- Active: 1948.11–1985.10
- Country: China
- Part of: Jinan Military Region
- Garrison/HQ: Linyi, Shandong
- Engagements: Chinese Civil War, Korean War, Sino-Soviet border conflict

= 46th Corps (People's Republic of China) =

The 46th Army Corps () was a military formation of China's People's Liberation Army existed from 1948 to 1985.

The 46th Corps () was activated on November 15, 1948, under the Regulation of the Redesignations of All Organizations and Units of the Army, issued by the Central Military Commission on 1 November 1948, basing on the 9th Column of the Northeastern Field Army.

As of its formation, the Corps was composed of four divisions: the 136th, 137th, 138th and 159th. The corps was deployed in several major battles during the Chinese Civil War, including the Liaoshen Campaign, Pingjin Campaign(namely the Battle of Tianjin), and the Hengbao Campaign.

From 1949 to 1951 it participated in bandit suppression operations in southern Guangxi.

In August 1949, the 159th Division detached from the corps to transfer to Hunan Provincial Military District's control.

From January 1951 to August 1952, the corps was deployed to eastern Guangdong.

In July 1952, 138th detached from the corps to join the 45th Corps; the 133rd Division attached to the corps from the 45th Corps.

From August 1952 to October 1955 the corps was deployed to North Korea as a part of the People's Volunteer Army. The corps HQ was redeployed in Jilin City after it withdrew to China.

On February 4, 1956, Artillery Cadre Regiment, 46th Corps was activated.

In April 1960, the corps was redesignated as the 46th Army Corps (). By then the corps was composed of:
- 133rd Army Division
  - 397th Regiment
  - 398th Regiment
  - 399th Regiment
  - 516th Artillery Regiment
- 136th Army Division
  - 406th Regiment
  - 407th Regiment
  - 408th Regiment
  - 517th Artillery Regiment
- 137th Army Division
  - 409th Regiment
  - 410th Regiment
  - 411th Regiment
  - 518th Artillery Regiment
- 151st Artillery Regiment
- 71st Anti-Aircraft Artillery Regiment

On March 2, 1969, a reconnaissance unit from the 133rd Army Division participated in the first clash in the Zhenbao Island conflict. In August 1969, all number designations were dropped for artillery and anti-aircraft artillery regiments. In December 1969, the 133rd Army Division was redesignated as the 138th Army Division.

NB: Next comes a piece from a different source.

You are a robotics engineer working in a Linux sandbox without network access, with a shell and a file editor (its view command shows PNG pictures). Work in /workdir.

In May 1975, the 46th Army Corps exchanged its garrison with the 68th Army Corps. The corps moved to Xuzhou with its three divisions. The 1st and 2nd Garrison Division of Jinan Military Region were put under the corps' control.

In February 1976, the Tank Regiment of 46th Army Corps was activated from the 4th Independent Tank Regiment of Jinan Military Region. By then the corps was composed of:
- 136th Army Division
  - 406th Regiment
  - 407th Regiment
  - 408th Regiment
  - Artillery Regiment
- 137th Army Division
  - 409th Regiment
  - 410th Regiment
  - 411th Regiment
  - Artillery Regiment
- 138th Army Division
  - 412th Regiment
  - 413th Regiment
  - 414th Regiment
  - Artillery Regiment
- 1st Garrison Division of Jinan Military Region
  - 1st Garrison Regiment
  - 2nd Garrison Regiment
  - 3rd Garrison Regiment
- 2nd Garrison Division of Jinan Military Region
  - 4th Garrison Regiment
  - 5th Garrison Regiment
  - 6th Garrison Regiment
- Tank Regiment
- Artillery Regiment
- Anti-Aircraft Artillery Regiment

In 1978, the army corps repositioned to Linyi, Shandong. 1st Garrison Division of Jinan Military Region detached from the corps. 2nd Garrison Division of Jinan Military Region was disbanded.

In December 1982, the 8th Tank Division attached to the corps.

In October 1985, the 46th Army Corps was deactivated:
- The 136th Army Division was reconstituted as the 136th Infantry Division and attached to the 67th Army;
- The 137th Army Division was deactivated and reconstituted as the Artillery Brigade, 26th Army;
- The 138th Army Division was reconstituted as the 138th Infantry Division and attached to the 26th Army;
- The 8th Tank Division joined the 67th Army;
- Tank Regiment, 46th Army Corps was reconstituted as the Tank Regiment, 138th Infantry Division;
- Anti-Aircraft Artillery Regiment, 46th Army Corps was reconstituted as the Anti-Aircraft Artillery Regiment, 138th Infantry Division.